A propos du Dictionnaire Malraux, CNRS éditions, Paris, 2011

Malraux est admirablement servi par cet ouvrage, aux 300 entrées, contributions d’universitaires français, chinois, japonais, américains, turcs. Dans ce corpus interviennent également Sophie de Vilmorin, Alain Malraux, Dominique Desanti, Bernard-Henri Lévy et Jorge Semprun, récemment disparu. Ainsi les trois co-auteurs ont tissé un lien entre le héros et son environnement proche et lointain. Nous savons que le lien n’est pas forcément religion, car, trop souvent, Malraux fut associé à une phrase qu’il n’aurait pas écrite : « Le XXIe siècle sera religieux ou ne sera pas », phrase qu’il récusa. Que dit-il dans un rajout manuscrit ? « (…) je pense réellement que l’humanité du siècle prochain [XXIe] devra trouver quelque part un type exemplaire de l’homme ».

Les hommes exemplaires ne manquent guère dans l’ouvrage. C’est d’une manière purement subjective et non chronologique que nous avons choisi de les évoquer. Des points de vue rapprochent Malraux de Walter Benjamin dans le constat d’une désacralisation par les techniques de reproduction des œuvres d’art. Quoi de commun entre Malraux et Bernanos, sinon la condamnation du franquisme, du pétainisme, et l’appel à la Résistance ? Son dialogue avec Einstein inspire à Malraux une réflexion sur les lois de l’univers et la signification du monde. Mais c’est entre lui et Levinas qu’il faut chercher les connections qui s’établissent autour de l’idée de l’éthique ininterrompue, doublée d’une fraternité et d’un sens du sacrifice pour l’autre. Bien qu’appelé par le Général de Gaulle, Pierre Mendès-France ne bénéficie d’aucune indulgence. Malraux se déclare ni mendésiste, ni « néo-quoi-que-ce-soit », il est gaulliste. Il n’en va pas de même de la relation entre Malraux et Manès Sperber.
Arrêtons-nous un instant sur ce chapitre. Sperber, natif d’un shtetl de Galicie orientale où il a suivi un enseignement religieux au Héder puis à la Yeshiva, découvre à seize ans l’œuvre du psychologue Alfred Adler. A Vienne, il adhère à l’Hashomer Hatzaïr. A Berlin, il devient membre du parti communiste. Arrêté par les nazis en 1933, il est libéré de prison.
En septembre 1934, rue du Bac, il fait la connaissance de Clara et André Malraux, comme lui anti-fascistes. Dialogue et échanges épistolaires ont émaillé des années de leur amitié.
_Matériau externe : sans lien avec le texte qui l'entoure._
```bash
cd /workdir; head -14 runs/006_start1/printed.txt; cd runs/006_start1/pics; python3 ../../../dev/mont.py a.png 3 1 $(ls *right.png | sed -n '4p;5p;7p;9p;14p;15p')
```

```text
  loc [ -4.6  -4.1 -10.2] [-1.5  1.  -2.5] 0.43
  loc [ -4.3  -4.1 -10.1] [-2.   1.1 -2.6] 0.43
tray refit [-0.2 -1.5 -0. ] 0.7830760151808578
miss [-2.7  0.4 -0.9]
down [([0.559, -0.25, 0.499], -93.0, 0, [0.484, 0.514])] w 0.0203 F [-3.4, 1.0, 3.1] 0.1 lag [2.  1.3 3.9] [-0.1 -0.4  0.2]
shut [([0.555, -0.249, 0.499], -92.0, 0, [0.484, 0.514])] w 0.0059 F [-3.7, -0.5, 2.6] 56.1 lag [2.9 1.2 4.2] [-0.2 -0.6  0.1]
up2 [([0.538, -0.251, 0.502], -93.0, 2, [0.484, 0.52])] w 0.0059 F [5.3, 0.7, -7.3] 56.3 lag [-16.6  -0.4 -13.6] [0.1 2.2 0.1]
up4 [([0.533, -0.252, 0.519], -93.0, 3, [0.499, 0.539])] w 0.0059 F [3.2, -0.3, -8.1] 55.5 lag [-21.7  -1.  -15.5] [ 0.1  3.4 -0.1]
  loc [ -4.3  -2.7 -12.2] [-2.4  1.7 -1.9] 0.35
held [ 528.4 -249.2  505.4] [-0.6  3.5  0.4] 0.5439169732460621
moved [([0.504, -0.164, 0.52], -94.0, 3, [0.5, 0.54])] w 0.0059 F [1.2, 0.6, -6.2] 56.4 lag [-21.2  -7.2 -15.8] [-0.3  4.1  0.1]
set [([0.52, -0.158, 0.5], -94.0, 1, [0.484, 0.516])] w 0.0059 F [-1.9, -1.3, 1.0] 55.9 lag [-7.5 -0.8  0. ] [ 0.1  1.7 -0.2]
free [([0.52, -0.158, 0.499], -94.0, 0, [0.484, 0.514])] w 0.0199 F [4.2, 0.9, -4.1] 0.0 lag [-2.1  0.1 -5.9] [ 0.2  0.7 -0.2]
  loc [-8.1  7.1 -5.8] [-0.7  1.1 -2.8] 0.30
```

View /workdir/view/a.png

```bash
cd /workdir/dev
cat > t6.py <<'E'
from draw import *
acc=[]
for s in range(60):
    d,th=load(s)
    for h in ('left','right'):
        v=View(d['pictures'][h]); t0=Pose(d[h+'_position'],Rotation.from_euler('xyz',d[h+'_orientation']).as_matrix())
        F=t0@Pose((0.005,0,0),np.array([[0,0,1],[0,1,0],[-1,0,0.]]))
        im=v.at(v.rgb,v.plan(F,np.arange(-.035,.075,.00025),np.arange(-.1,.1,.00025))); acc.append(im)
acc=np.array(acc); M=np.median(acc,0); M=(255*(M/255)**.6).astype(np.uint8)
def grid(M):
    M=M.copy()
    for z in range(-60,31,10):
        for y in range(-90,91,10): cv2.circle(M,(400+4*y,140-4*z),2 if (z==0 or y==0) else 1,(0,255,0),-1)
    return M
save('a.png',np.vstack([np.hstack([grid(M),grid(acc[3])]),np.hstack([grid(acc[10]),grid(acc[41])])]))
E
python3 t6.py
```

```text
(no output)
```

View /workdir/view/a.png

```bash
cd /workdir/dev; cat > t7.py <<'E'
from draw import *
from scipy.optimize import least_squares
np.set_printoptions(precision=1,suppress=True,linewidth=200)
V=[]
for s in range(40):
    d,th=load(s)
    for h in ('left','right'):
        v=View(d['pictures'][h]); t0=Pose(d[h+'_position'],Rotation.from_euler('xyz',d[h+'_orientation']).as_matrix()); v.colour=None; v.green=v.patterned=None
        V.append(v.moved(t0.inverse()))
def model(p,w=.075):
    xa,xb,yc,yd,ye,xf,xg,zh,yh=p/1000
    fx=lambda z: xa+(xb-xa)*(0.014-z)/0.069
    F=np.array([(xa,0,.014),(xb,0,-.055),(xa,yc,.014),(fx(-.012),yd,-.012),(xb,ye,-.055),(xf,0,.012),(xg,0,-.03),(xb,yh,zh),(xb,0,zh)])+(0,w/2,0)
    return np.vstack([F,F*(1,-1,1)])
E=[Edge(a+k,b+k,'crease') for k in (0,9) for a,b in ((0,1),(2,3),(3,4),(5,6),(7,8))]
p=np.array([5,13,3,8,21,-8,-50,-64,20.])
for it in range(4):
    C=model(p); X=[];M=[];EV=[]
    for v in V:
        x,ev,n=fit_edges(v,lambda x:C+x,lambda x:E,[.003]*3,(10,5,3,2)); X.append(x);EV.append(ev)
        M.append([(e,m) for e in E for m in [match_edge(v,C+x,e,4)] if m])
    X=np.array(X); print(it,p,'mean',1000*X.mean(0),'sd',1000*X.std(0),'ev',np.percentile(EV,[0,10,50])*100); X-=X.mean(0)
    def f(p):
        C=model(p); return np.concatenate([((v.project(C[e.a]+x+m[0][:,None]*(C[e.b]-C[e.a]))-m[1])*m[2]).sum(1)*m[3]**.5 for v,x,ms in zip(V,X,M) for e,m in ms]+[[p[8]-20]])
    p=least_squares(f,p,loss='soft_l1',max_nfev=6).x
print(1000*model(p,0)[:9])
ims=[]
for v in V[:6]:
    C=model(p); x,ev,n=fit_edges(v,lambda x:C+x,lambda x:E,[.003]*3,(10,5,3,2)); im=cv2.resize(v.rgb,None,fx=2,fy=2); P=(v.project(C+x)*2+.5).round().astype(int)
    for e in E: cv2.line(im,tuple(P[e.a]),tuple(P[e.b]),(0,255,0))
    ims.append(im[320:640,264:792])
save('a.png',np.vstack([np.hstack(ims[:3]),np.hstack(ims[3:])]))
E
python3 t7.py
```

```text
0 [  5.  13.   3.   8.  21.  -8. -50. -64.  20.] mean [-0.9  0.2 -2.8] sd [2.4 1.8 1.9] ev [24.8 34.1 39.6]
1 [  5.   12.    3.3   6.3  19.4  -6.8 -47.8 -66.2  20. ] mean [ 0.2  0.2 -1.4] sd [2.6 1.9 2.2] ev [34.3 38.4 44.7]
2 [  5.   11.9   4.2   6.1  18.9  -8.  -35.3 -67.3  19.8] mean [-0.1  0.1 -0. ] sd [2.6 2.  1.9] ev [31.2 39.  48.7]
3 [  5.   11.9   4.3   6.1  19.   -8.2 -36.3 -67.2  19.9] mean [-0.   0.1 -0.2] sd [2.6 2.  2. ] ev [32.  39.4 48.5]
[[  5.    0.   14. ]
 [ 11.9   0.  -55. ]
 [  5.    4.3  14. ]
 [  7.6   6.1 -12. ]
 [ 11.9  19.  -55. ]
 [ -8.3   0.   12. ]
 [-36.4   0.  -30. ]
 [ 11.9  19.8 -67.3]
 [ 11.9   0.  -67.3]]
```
Michaël de Saint-Cheron considère « que dans le dialogue que Malraux entretint avec le peuple juif tout au long de son existence et plus encore après la guerre, le rôle de Manès Sperber apparaît central ». C’est encore Michaël de Saint-Cheron qui, évoquant Claude Vigée, décrit le rapport complexe entre Malraux et Israël. « Les Israéliens ne continuent pas les Israélites , ils les métamorphosent ». Les paroles sont de Malraux qui, malgré l’élan qui le poussait vers l’Etat hébreu, a choisi le silence après les propos du Général du 27 novembre 1967 (ndlr : vingt ans après le vote de l’ONU proclamant l’Etat d’Israël).

Malraux est cet éternel révolté, cet authentiqué indigné lorsqu’il lance, en 1971, un appel pour la constitution d’une Brigade internationale pour le Bangladesh. Bernard-Henry Lévy rappelle le combattant pathétique habité par un « donquichottisme » à toute épreuve.
Qui sont alors ses supporteurs face à la tragédie de « neuf millions de malheureux agonisants », si ce n’est ses proches, Sophie de Vilmorin et Brigitte Friang, bien entendu Indira Gandhi mais également un tout jeune normalien Bernard-Henri Lévy. La rencontre entre le Maître et l’élève sera fondamentale dans l’action et la réflexion du futur philosophe :

« Bref, André Malraux a tout vu. Il a senti le caractère séminal de cette guerre du Bangladesh pour toutes les guerres modernes et post-modernes ».

Dès lors on comprend BHL dans son implication contre le dictateur libyen. Il est à noter que c’est autour de Malraux et de son combat pour le Bangladesh que Bernard-Henri Lévyet Michaël de Saint-Cheron se sont rencontrés et des années plus tard se retrouvent au sein du même corpus.